We all know the story from the Old Testament: Two women (harlots, the author gratuitously tells us) came to King Solomon to resolve a dispute. Each had given birth only days earlier. One had accidently rolled onto her infant and smothered it while sleeping. Each woman claimed to be the mother of the surviving infant.
It took King Solomon no time at all to resolve the issue. (He was, after all, the wisest man in all the world.) “Bring me a sword,” he said, “divide the living child in two, and give half to the one and half to the other.”
One woman said fine with me, cut the child in two and give us each half. The second woman, horrified at the suggestion, said give the baby to the other woman, but for heaven’s sake don’t cut it in two!
Solomon delivered his judgment, saying of the second woman, “Give her the living child, and in no wise slay it: she is the mother thereof.” 1 Kings 3: 16 – 28 (KJV).
The lesson of this story seems so clear, so self-evident that it couldn’t possibly be misunderstood. Yet countless lawyers and others in and around the legal profession–law professors, arbitrators, legal reporters and commentators, even judges—continually refer to Solomon as having actually cut the child in two and given half to each woman. They cite Solomon’s severing of the child as evidence of his wisdom, and a dead, bifurcated baby as a model of equitable dispute resolution.
Don’t believe it? Consider how many times you’ve heard a lawyer in settlement negotiations or mediation propose “splitting the baby,” so that each side can claim a partial victory.
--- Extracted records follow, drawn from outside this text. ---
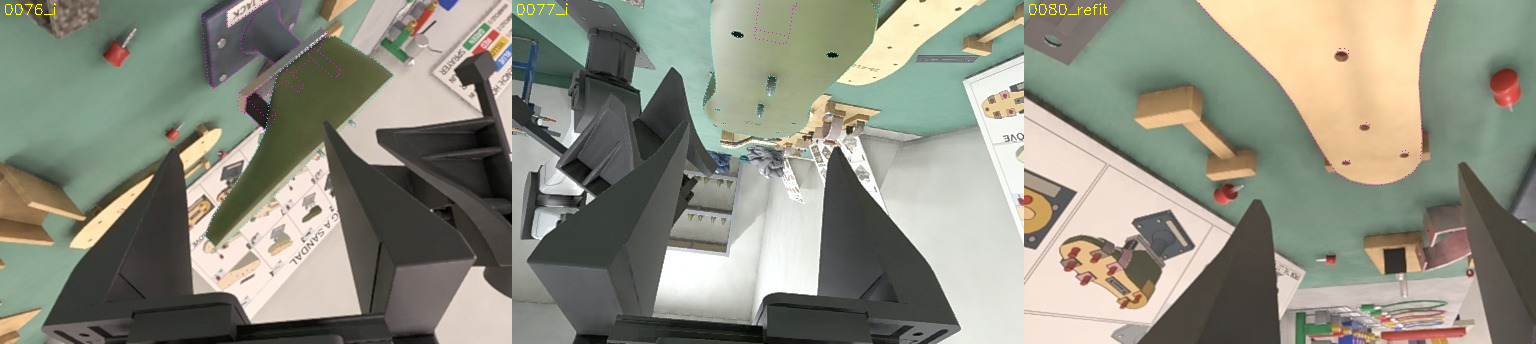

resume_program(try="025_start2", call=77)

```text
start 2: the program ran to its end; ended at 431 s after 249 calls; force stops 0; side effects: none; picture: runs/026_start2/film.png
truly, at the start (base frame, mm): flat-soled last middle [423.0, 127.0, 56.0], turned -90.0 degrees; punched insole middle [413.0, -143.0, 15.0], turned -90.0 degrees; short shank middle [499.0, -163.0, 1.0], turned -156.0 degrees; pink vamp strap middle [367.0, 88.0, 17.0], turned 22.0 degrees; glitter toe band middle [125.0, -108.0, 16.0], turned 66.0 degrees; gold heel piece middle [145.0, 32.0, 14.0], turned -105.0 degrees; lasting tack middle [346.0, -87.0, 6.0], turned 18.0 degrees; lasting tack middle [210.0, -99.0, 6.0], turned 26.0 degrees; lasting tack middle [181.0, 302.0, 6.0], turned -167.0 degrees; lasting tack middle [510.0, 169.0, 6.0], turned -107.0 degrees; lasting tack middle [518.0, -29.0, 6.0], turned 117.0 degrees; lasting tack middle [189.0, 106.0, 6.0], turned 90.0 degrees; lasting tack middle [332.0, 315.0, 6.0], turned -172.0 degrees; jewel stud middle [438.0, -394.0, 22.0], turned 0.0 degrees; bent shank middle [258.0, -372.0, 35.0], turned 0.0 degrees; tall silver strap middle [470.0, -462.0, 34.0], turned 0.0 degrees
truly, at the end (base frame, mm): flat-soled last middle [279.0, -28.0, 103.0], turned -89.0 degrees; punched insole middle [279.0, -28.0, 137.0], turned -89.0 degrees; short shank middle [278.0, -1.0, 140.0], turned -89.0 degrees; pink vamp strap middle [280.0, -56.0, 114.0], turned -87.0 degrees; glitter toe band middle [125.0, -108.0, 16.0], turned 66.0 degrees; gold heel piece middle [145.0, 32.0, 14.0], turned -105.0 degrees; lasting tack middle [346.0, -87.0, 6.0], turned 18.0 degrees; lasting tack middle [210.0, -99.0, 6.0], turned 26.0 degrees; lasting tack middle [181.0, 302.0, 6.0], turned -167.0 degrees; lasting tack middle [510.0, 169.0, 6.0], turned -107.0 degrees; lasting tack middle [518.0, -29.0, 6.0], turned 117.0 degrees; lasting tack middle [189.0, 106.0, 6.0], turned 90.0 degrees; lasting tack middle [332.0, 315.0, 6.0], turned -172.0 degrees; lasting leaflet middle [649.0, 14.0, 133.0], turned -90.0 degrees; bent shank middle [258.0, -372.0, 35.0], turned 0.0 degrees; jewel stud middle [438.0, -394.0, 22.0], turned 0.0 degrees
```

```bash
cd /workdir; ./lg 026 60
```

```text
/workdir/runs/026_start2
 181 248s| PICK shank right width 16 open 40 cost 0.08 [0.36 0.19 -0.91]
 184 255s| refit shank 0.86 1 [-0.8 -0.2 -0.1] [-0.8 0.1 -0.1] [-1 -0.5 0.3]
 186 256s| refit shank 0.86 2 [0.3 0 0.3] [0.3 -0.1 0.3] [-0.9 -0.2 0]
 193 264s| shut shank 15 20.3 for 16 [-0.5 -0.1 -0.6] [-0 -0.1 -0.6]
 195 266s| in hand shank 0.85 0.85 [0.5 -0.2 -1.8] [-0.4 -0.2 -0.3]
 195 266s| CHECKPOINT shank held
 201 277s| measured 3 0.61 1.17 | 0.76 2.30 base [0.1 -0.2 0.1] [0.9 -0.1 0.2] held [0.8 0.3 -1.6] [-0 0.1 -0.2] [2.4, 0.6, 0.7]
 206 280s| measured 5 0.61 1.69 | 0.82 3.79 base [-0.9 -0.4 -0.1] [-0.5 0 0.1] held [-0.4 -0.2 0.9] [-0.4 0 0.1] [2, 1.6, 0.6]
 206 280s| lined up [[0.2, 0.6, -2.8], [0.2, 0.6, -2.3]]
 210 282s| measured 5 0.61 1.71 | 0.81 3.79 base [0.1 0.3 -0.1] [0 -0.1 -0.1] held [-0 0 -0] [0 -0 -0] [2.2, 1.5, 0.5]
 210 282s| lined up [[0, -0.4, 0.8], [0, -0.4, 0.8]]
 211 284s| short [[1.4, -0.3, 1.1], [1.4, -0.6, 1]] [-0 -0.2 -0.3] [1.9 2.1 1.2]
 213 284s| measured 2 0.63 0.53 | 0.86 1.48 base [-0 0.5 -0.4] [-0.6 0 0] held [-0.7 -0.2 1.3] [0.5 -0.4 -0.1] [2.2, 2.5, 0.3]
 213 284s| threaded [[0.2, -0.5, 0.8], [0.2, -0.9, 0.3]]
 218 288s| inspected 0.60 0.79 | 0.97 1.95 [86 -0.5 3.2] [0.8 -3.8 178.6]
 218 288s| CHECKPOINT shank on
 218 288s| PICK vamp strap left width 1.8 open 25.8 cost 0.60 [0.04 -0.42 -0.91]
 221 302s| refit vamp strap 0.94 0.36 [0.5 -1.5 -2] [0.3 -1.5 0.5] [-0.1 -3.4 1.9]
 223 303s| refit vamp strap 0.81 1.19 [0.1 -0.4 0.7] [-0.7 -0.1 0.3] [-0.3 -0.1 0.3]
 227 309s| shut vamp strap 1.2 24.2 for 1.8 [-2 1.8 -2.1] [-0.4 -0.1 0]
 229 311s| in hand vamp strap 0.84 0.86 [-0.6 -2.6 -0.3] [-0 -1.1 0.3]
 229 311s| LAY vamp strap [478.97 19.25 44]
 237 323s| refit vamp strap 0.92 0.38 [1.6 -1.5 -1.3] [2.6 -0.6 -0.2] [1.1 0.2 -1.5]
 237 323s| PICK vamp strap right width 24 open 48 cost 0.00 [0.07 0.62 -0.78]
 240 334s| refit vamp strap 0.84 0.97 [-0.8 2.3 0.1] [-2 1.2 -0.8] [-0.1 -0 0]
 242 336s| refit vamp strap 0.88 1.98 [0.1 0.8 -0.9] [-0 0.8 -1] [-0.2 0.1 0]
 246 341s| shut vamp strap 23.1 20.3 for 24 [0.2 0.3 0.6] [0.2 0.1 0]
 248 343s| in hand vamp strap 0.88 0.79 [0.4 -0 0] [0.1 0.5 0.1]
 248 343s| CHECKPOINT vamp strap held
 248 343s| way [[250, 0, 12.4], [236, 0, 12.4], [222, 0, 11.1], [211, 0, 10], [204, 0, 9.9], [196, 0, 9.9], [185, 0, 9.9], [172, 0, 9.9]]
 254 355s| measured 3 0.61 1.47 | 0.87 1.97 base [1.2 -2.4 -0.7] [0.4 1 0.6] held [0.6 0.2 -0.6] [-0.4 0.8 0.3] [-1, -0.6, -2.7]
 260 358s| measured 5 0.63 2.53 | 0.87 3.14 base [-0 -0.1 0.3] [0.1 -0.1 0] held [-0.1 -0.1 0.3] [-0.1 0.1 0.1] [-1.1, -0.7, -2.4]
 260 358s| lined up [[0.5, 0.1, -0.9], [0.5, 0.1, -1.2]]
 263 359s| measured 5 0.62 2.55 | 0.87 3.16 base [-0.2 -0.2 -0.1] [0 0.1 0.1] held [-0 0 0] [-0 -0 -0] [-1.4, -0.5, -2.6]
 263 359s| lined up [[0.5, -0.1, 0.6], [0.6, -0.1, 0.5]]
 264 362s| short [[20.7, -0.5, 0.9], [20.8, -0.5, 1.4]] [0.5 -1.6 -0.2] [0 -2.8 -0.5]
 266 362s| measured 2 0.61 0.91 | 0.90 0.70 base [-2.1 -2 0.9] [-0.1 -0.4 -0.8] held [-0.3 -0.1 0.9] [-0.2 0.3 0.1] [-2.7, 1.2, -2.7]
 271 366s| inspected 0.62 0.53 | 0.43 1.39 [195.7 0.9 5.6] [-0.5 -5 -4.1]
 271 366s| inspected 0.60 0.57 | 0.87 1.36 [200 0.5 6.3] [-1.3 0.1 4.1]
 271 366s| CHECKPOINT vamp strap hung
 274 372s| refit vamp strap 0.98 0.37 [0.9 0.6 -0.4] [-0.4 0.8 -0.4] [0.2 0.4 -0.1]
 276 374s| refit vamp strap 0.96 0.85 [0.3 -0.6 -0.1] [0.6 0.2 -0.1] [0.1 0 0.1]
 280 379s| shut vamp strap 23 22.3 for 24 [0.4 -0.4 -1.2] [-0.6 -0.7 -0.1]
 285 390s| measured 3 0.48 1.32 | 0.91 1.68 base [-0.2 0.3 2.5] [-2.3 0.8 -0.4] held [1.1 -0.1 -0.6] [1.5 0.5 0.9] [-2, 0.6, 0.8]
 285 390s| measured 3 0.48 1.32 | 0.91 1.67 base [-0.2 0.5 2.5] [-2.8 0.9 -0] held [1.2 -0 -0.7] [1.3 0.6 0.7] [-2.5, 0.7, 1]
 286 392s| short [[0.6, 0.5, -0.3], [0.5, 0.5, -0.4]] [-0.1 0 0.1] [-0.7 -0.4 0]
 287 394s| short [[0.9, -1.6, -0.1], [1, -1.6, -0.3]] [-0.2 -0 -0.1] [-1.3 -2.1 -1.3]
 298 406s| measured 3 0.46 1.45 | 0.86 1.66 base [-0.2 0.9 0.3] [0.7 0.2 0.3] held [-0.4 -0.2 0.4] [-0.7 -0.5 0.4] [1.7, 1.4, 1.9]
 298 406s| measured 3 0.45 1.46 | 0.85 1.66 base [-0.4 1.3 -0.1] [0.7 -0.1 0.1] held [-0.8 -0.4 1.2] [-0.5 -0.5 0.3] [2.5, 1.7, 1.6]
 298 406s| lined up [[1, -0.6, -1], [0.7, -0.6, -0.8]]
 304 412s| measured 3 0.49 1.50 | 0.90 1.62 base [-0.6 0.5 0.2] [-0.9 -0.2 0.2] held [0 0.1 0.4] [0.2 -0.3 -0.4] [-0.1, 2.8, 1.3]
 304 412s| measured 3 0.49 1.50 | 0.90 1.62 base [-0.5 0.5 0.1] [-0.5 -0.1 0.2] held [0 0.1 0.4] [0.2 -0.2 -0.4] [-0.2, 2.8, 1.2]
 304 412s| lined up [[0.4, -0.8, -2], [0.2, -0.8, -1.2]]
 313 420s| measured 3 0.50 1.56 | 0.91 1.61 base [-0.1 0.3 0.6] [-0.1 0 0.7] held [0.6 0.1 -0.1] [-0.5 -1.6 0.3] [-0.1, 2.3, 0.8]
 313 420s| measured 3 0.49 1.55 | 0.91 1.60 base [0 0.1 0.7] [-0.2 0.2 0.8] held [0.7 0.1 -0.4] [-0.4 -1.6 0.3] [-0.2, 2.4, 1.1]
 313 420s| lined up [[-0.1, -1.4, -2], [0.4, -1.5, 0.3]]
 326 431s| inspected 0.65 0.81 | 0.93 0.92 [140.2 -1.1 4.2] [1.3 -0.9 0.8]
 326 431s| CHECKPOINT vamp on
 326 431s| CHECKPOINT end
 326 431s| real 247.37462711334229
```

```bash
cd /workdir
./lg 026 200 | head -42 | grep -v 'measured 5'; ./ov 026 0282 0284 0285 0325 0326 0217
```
How many times have you heard a judge or arbitrator praised as having the wisdom of Solomon after disposing of a case by dividing the disputed property, with a share going to each side?
In 2012 an opinion by Chief Justice Roberts upheld the legality of the Affordable Care Act, while including points favorable to opponents of the act. Time magazine likened Roberts to Solomon: “Not since King Solomon offered to split the baby has a judge engineered a slicker solution to a bitterly divisive dispute.” The reporter apparently forgot that when Solomon rendered judgment, one woman walked away with nothing.
In 2019 an NPR report considered the Chief Justice’s occasional vote with his liberal colleagues, such as his vote against a citizenship question on the 2020 census questionnaire, compared with his general alignment with the conservatives, as in his vote against the Voting Rights Act. Professor Josh Blackman of Southwest College of Law offered the on-air observation that “Roberts is motivated by some sort of Solomonic dogma, that in any given case of high note that the correct decision is one where he splits a proverbial baby.”
The correct decision is to split a baby?
On a single day in 2005 the Supreme Court ruled that displaying the Ten Commandments on Kentucky public property violated the First Amendment but a six-foot monument to the Ten Commandments on Texas public property did not. NPR headlined Nina Totenberg’s report on the decisions “Justices ‘Split the Baby’ in Ten Commandments Ruling.” The report included the observation by Professor Richard Garnett of Notre Dame Law School that “by splitting the baby,” the Court helped to diffuse a difficult situation.
Splitting a baby diffuses tough situations? Solomon must be weeping in his grave.
Early in my career I was taught that a good lawyer’s rejection of a course of action should include an acceptable alternative. How about substituting “split the difference” for “split the baby”? And if the outcome involves any kind of split, let’s leave Solomon out of it.